Although the present invention has been described with reference to specific embodiments, those skilled in the art can make various changes without departing from the scope of the present invention, and equivalents can be replaced with the changed elements. It will be easy to understand. In addition, many modifications may be made to adapt a particular situation or material to the teachings of the invention without departing from the scope of the invention.
      [0085]
  Therefore, the present invention should not be limited to the specific embodiments disclosed as the best mode envisaged for carrying out the invention, but the invention is not limited to the invention described in the appended claims. It is intended to include all embodiments within the scope and spirit.

Claims (20)

A method for extracting nucleic acid fragments, the method comprising:
Preparing a biological sample;
Suspending the biological sample in a suspension solution containing a size stabilizer;
Applying a mechanical force to the biological sample to extract nucleic acid molecules;
Application of the mechanical force in the presence of the size stabilizer reduces the nucleic acid molecule to a median fragment size having a median number of base pairs;
The method wherein at least 60% of the nucleic acid molecules have a number of base pairs within 50% of the median number of base pairs.   The method of claim 1, wherein the mechanical force is a shear force.   The method of claim 1, wherein the mechanical force is sonic vibration.   4. The method of claim 3, wherein the sonic vibration has a shear frequency from 10,000 Hz to 10 MHz.   The method of claim 1, wherein at least 75% of the nucleic acid molecules have 200 to 500 base pairs after application of the mechanical force.   The method of claim 1, wherein at least 75% of the nucleic acid molecules have more than 1000 base pairs after application of the mechanical force.   The method of claim 1, wherein the suspension solution further comprises crushed beads.   The method according to claim 7, wherein the crushing beads are glass beads.   The size stabilizer is sodium phosphate, guanidinium hydrochloride, dextran sulfate sodium decyl sulfate, sodium dodecylbenzene sulfate, polyethylene glycol, anionic surfactant, dipole aprotic solvent, dimethyl sulfoxide, dimethylformamide, dimethylacetamide.
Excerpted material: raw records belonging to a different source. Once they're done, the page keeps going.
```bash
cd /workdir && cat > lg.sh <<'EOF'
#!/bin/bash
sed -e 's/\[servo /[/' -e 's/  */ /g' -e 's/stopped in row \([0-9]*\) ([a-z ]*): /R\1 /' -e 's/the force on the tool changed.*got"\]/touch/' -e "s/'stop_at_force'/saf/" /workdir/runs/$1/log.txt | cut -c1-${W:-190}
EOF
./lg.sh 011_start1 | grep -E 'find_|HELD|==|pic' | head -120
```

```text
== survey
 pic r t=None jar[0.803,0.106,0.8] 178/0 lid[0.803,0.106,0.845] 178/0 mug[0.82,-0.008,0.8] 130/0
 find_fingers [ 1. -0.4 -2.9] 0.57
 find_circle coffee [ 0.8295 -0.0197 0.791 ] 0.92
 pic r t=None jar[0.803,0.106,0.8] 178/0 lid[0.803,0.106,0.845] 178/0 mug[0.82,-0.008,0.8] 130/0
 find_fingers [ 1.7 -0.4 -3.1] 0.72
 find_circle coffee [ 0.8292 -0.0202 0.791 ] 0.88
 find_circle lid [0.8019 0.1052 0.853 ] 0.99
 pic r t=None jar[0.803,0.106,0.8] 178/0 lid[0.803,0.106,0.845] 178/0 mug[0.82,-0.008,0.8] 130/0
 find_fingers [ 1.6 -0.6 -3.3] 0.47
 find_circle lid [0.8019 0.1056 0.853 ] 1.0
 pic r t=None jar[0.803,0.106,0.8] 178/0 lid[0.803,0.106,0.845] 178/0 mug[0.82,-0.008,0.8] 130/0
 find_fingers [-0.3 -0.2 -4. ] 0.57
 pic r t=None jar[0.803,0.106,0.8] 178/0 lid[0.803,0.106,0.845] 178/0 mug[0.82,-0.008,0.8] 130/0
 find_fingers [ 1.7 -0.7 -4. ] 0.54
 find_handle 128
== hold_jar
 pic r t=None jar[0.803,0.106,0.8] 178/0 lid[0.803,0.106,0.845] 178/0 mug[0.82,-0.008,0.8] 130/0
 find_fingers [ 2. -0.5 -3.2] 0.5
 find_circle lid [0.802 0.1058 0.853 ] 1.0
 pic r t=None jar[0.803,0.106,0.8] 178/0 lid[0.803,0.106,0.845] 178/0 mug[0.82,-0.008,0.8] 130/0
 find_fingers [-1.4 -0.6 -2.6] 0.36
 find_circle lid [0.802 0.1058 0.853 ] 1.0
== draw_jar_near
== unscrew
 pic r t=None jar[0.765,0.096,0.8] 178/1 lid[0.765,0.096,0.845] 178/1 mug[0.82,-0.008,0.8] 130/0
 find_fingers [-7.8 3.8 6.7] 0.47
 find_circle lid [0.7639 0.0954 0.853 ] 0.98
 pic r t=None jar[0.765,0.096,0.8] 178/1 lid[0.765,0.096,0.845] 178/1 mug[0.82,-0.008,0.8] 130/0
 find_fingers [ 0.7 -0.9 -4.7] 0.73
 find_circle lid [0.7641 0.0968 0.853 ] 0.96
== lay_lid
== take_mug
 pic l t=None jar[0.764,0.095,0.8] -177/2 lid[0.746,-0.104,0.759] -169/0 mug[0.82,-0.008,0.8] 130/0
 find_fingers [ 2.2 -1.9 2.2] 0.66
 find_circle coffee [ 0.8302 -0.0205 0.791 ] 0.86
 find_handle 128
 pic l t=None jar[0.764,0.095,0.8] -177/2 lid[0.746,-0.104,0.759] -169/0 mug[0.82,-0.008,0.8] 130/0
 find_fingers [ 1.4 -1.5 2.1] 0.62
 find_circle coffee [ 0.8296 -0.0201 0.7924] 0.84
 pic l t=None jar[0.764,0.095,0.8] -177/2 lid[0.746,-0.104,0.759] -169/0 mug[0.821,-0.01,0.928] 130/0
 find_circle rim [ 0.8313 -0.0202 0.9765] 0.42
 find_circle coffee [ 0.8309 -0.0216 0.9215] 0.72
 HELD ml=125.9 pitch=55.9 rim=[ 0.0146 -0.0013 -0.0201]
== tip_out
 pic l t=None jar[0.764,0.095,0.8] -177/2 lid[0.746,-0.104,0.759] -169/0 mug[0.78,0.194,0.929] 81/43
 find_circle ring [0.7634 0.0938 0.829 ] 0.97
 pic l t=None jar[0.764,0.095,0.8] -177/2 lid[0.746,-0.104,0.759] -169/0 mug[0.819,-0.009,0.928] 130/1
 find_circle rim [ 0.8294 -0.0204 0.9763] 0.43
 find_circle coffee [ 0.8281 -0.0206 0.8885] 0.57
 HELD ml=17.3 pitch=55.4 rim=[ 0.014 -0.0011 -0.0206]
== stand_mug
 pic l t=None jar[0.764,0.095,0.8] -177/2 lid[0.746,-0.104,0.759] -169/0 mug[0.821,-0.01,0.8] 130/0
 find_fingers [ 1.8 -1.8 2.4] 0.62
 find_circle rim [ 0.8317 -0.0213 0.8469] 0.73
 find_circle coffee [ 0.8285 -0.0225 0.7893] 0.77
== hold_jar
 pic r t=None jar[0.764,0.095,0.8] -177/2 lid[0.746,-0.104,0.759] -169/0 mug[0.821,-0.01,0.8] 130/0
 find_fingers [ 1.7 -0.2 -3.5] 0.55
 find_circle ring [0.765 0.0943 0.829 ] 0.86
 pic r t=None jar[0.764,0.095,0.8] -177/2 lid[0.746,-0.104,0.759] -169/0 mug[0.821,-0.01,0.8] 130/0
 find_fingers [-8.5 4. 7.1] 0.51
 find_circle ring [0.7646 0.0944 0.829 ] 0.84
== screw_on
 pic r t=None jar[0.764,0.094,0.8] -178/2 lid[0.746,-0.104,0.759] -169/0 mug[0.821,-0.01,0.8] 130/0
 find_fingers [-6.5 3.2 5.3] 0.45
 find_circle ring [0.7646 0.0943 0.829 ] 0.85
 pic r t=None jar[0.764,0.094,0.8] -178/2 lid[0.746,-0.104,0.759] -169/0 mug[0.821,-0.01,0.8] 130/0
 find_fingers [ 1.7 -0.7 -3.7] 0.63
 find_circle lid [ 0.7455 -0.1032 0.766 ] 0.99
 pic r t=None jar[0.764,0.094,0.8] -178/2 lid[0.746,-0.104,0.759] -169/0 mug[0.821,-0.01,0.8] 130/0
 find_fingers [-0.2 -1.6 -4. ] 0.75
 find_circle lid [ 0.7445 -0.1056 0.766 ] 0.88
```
And at least one compound selected from the group consisting of hexamethylphosphoric acid amide, tetramethylurea, kaotropic salt, polyvinyl alcohol, polyethyleneimine, polyacrylic acid and other polymer acids. The method described in 1.   The method of claim 1, wherein the size stabilizer is selected from the group consisting of sodium dodecyl sulfate and sodium dodecyl benzene sulfate.   The method of claim 1, further comprising binding the nucleic acid molecule to magnetic nanoparticles. Collecting the magnetic nanoparticles and bound nucleic acid molecules;
The method of claim 11, further comprising washing the magnetic nanoparticles and the bound nucleic acid molecules.   The method of claim 12, further comprising eluting the nucleic acid molecule from the magnetic nanoparticles.   14. The method of claim 13, further comprising the step of providing an elution solution comprising alcohol to elute the nucleic acid molecules from the magnetic nanoparticles.   The method of claim 11, further comprising applying a magnetic field to condense the magnetic nanoparticles and the bound nucleic acid molecules.   2. The method of claim 1, wherein the nucleic acid molecule is reduced to a median number base pair of 200-10000 base pairs.   2. The method of claim 1, wherein the size stabilizer limits the minimum size of the nucleic acid molecule that can be achieved by the shear force on 150 base pairs.   The method of claim 1, wherein the biological sample is selected from the group consisting of bacterial cells, spores, viruses and biological tissues.   The method of claim 1, wherein the mechanical force is applied via a nebulizer or a homogenizer.   2. The method of claim 1, wherein at least 75% of the nucleic acid molecules have a number of base pairs that are within 50% of the median number of base pairs as the median number of base pairs.